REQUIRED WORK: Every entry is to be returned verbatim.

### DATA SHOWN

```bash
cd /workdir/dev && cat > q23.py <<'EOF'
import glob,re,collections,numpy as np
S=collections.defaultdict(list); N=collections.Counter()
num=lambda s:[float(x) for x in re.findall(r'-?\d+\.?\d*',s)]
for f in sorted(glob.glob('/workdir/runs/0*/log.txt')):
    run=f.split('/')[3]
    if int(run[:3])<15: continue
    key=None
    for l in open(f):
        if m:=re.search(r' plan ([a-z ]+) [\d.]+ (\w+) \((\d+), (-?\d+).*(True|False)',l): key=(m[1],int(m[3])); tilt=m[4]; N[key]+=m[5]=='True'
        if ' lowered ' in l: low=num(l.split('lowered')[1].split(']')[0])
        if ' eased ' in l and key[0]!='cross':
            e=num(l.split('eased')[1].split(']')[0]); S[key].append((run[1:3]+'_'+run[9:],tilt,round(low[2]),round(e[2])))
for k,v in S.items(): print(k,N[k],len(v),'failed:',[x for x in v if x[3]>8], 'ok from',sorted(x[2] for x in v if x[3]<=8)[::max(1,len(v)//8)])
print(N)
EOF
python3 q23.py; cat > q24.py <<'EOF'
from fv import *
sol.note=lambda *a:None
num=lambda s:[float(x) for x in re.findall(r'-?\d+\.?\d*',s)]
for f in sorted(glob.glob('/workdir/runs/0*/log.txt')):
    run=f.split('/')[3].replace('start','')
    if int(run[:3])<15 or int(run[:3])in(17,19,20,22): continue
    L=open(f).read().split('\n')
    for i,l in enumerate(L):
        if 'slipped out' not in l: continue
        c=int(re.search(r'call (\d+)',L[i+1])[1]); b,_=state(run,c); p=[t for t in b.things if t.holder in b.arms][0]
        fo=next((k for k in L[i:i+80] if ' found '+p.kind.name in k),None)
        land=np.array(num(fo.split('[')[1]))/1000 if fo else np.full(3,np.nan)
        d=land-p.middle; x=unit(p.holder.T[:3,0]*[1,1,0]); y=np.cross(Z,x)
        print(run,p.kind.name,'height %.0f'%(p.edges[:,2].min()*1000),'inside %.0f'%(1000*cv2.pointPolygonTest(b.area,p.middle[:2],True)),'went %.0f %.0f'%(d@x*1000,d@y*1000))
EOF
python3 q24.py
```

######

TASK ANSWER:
```bash
cd /workdir/dev && cat > q23.py <<'EOF'
import glob,re,collections,numpy as np
S=collections.defaultdict(list); N=collections.Counter()
num=lambda s:[float(x) for x in re.findall(r'-?\d+\.?\d*',s)]
for f in sorted(glob.glob('/workdir/runs/0*/log.txt')):
    run=f.split('/')[3]
    if int(run[:3])<15: continue
    key=None
    for l in open(f):
        if m:=re.search(r' plan ([a-z ]+) [\d.]+ (\w+) \((\d+), (-?\d+).*(True|False)',l): key=(m[1],int(m[3])); tilt=m[4]; N[key]+=m[5]=='True'
        if ' lowered ' in l: low=num(l.split('lowered')[1].split(']')[0])
        if ' eased ' in l and key[0]!='cross':
            e=num(l.split('eased')[1].split(']')[0]); S[key].append((run[1:3]+'_'+run[9:],tilt,round(low[2]),round(e[2])))
for k,v in S.items(): print(k,N[k],len(v),'failed:',[x for x in v if x[3]>8], 'ok from',sorted(x[2] for x in v if x[3]<=8)[::max(1,len(v)//8)])
print(N)
EOF
python3 q23.py; cat > q24.py <<'EOF'
from fv import *
sol.note=lambda *a:None
num=lambda s:[float(x) for x in re.findall(r'-?\d+\.?\d*',s)]
for f in sorted(glob.glob('/workdir/runs/0*/log.txt')):
    run=f.split('/')[3].replace('start','')
    if int(run[:3])<15 or int(run[:3])in(17,19,20,22): continue
    L=open(f).read().split('\n')
    for i,l in enumerate(L):
        if 'slipped out' not in l: continue
        c=int(re.search(r'call (\d+)',L[i+1])[1]); b,_=state(run,c); p=[t for t in b.things if t.holder in b.arms][0]
        fo=next((k for k in L[i:i+80] if ' found '+p.kind.name in k),None)
        land=np.array(num(fo.split('[')[1]))/1000 if fo else np.full(3,np.nan)
        d=land-p.middle; x=unit(p.holder.T[:3,0]*[1,1,0]); y=np.cross(Z,x)
        print(run,p.kind.name,'height %.0f'%(p.edges[:,2].min()*1000),'inside %.0f'%(1000*cv2.pointPolygonTest(b.area,p.middle[:2],True)),'went %.0f %.0f'%(d@x*1000,d@y*1000))
EOF
python3 q24.py
```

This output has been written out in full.